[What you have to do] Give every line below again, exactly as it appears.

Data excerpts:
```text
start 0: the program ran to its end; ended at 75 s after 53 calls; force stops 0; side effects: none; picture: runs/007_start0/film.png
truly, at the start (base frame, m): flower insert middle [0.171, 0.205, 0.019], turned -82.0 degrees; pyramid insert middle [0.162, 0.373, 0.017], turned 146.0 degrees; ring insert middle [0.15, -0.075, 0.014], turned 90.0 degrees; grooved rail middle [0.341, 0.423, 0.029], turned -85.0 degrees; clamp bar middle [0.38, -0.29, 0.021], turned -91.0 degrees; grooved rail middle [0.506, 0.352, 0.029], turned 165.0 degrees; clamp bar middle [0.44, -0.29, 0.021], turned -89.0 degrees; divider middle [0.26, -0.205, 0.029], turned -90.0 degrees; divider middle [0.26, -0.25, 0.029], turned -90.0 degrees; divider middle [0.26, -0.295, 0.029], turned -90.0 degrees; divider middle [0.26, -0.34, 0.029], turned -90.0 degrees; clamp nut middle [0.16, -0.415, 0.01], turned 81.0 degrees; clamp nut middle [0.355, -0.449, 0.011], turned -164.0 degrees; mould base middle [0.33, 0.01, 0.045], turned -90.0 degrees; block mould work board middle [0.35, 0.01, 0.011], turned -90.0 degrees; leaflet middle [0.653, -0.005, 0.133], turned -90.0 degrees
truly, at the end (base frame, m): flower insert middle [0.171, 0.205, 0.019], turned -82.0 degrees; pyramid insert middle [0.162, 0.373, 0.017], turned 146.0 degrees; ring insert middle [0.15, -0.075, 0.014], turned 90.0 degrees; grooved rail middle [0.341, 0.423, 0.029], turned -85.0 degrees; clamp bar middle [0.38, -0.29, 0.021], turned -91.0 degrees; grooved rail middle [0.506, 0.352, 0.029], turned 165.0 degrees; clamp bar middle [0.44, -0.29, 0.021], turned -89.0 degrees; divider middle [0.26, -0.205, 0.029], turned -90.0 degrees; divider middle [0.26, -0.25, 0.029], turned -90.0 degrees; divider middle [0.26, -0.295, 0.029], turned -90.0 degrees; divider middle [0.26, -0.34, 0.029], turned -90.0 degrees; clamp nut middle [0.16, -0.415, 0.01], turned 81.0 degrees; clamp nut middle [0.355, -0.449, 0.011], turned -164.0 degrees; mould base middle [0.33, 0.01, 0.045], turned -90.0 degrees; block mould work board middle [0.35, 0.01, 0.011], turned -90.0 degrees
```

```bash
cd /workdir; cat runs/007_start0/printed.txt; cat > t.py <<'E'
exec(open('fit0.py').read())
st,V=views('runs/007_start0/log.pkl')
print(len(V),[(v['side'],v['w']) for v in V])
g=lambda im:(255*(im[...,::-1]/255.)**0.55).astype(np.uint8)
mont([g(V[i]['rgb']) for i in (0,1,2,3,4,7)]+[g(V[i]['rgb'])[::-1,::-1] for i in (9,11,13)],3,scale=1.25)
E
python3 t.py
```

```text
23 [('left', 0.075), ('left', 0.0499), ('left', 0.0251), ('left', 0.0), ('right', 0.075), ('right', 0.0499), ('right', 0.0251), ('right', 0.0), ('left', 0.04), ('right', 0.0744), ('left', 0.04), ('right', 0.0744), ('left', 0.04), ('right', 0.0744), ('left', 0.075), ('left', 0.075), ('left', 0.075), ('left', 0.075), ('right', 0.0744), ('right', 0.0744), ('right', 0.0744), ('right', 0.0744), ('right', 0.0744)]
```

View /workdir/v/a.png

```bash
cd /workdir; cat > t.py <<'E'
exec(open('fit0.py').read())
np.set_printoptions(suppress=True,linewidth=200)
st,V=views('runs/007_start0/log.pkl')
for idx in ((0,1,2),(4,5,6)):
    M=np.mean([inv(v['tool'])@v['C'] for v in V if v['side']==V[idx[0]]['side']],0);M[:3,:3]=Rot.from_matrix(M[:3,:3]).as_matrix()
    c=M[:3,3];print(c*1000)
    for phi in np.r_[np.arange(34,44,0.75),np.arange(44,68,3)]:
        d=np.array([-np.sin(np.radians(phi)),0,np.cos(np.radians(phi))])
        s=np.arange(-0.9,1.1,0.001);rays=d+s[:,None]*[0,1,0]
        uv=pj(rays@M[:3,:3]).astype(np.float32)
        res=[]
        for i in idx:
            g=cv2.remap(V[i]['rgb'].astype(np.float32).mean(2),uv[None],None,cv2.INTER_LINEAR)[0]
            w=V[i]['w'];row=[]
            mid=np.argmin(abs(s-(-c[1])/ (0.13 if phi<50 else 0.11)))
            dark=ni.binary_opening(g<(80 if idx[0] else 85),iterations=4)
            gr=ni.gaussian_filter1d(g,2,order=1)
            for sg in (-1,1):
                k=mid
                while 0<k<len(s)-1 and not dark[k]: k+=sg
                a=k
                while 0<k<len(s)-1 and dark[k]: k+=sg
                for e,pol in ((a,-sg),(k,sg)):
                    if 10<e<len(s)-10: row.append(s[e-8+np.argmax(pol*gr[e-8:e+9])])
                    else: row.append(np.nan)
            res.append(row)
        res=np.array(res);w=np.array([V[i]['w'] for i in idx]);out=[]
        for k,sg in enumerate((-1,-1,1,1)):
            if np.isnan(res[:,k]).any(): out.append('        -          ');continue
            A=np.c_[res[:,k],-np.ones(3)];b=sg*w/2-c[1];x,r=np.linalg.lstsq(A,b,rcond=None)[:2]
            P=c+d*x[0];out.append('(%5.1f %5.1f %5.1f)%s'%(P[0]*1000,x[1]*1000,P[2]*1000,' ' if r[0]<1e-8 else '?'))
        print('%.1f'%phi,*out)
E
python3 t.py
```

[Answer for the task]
```text
start 0: the program ran to its end; ended at 75 s after 53 calls; force stops 0; side effects: none; picture: runs/007_start0/film.png
truly, at the start (base frame, m): flower insert middle [0.171, 0.205, 0.019], turned -82.0 degrees; pyramid insert middle [0.162, 0.373, 0.017], turned 146.0 degrees; ring insert middle [0.15, -0.075, 0.014], turned 90.0 degrees; grooved rail middle [0.341, 0.423, 0.029], turned -85.0 degrees; clamp bar middle [0.38, -0.29, 0.021], turned -91.0 degrees; grooved rail middle [0.506, 0.352, 0.029], turned 165.0 degrees; clamp bar middle [0.44, -0.29, 0.021], turned -89.0 degrees; divider middle [0.26, -0.205, 0.029], turned -90.0 degrees; divider middle [0.26, -0.25, 0.029], turned -90.0 degrees; divider middle [0.26, -0.295, 0.029], turned -90.0 degrees; divider middle [0.26, -0.34, 0.029], turned -90.0 degrees; clamp nut middle [0.16, -0.415, 0.01], turned 81.0 degrees; clamp nut middle [0.355, -0.449, 0.011], turned -164.0 degrees; mould base middle [0.33, 0.01, 0.045], turned -90.0 degrees; block mould work board middle [0.35, 0.01, 0.011], turned -90.0 degrees; leaflet middle [0.653, -0.005, 0.133], turned -90.0 degrees
truly, at the end (base frame, m): flower insert middle [0.171, 0.205, 0.019], turned -82.0 degrees; pyramid insert middle [0.162, 0.373, 0.017], turned 146.0 degrees; ring insert middle [0.15, -0.075, 0.014], turned 90.0 degrees; grooved rail middle [0.341, 0.423, 0.029], turned -85.0 degrees; clamp bar middle [0.38, -0.29, 0.021], turned -91.0 degrees; grooved rail middle [0.506, 0.352, 0.029], turned 165.0 degrees; clamp bar middle [0.44, -0.29, 0.021], turned -89.0 degrees; divider middle [0.26, -0.205, 0.029], turned -90.0 degrees; divider middle [0.26, -0.25, 0.029], turned -90.0 degrees; divider middle [0.26, -0.295, 0.029], turned -90.0 degrees; divider middle [0.26, -0.34, 0.029], turned -90.0 degrees; clamp nut middle [0.16, -0.415, 0.01], turned 81.0 degrees; clamp nut middle [0.355, -0.449, 0.011], turned -164.0 degrees; mould base middle [0.33, 0.01, 0.045], turned -90.0 degrees; block mould work board middle [0.35, 0.01, 0.011], turned -90.0 degrees
```

```bash
cd /workdir; cat runs/007_start0/printed.txt; cat > t.py <<'E'
exec(open('fit0.py').read())
st,V=views('runs/007_start0/log.pkl')
print(len(V),[(v['side'],v['w']) for v in V])
g=lambda im:(255*(im[...,::-1]/255.)**0.55).astype(np.uint8)
mont([g(V[i]['rgb']) for i in (0,1,2,3,4,7)]+[g(V[i]['rgb'])[::-1,::-1] for i in (9,11,13)],3,scale=1.25)
E
python3 t.py
```

```text
23 [('left', 0.075), ('left', 0.0499), ('left', 0.0251), ('left', 0.0), ('right', 0.075), ('right', 0.0499), ('right', 0.0251), ('right', 0.0), ('left', 0.04), ('right', 0.0744), ('left', 0.04), ('right', 0.0744), ('left', 0.04), ('right', 0.0744), ('left', 0.075), ('left', 0.075), ('left', 0.075), ('left', 0.075), ('right', 0.0744), ('right', 0.0744), ('right', 0.0744), ('right', 0.0744), ('right', 0.0744)]
```

View /workdir/v/a.png

```bash
cd /workdir; cat > t.py <<'E'
exec(open('fit0.py').read())
np.set_printoptions(suppress=True,linewidth=200)
st,V=views('runs/007_start0/log.pkl')
for idx in ((0,1,2),(4,5,6)):
    M=np.mean([inv(v['tool'])@v['C'] for v in V if v['side']==V[idx[0]]['side']],0);M[:3,:3]=Rot.from_matrix(M[:3,:3]).as_matrix()
    c=M[:3,3];print(c*1000)
    for phi in np.r_[np.arange(34,44,0.75),np.arange(44,68,3)]:
        d=np.array([-np.sin(np.radians(phi)),0,np.cos(np.radians(phi))])
        s=np.arange(-0.9,1.1,0.001);rays=d+s[:,None]*[0,1,0]
        uv=pj(rays@M[:3,:3]).astype(np.float32)
        res=[]
        for i in idx:
            g=cv2.remap(V[i]['rgb'].astype(np.float32).mean(2),uv[None],None,cv2.INTER_LINEAR)[0]
            w=V[i]['w'];row=[]
            mid=np.argmin(abs(s-(-c[1])/ (0.13 if phi<50 else 0.11)))
            dark=ni.binary_opening(g<(80 if idx[0] else 85),iterations=4)
            gr=ni.gaussian_filter1d(g,2,order=1)
            for sg in (-1,1):
                k=mid
                while 0<k<len(s)-1 and not dark[k]: k+=sg
                a=k
                while 0<k<len(s)-1 and dark[k]: k+=sg
                for e,pol in ((a,-sg),(k,sg)):
                    if 10<e<len(s)-10: row.append(s[e-8+np.argmax(pol*gr[e-8:e+9])])
                    else: row.append(np.nan)
            res.append(row)
        res=np.array(res);w=np.array([V[i]['w'] for i in idx]);out=[]
        for k,sg in enumerate((-1,-1,1,1)):
            if np.isnan(res[:,k]).any(): out.append('        -          ');continue
            A=np.c_[res[:,k],-np.ones(3)];b=sg*w/2-c[1];x,r=np.linalg.lstsq(A,b,rcond=None)[:2]
            P=c+d*x[0];out.append('(%5.1f %5.1f %5.1f)%s'%(P[0]*1000,x[1]*1000,P[2]*1000,' ' if r[0]<1e-8 else '?'))
        print('%.1f'%phi,*out)
E
python3 t.py
```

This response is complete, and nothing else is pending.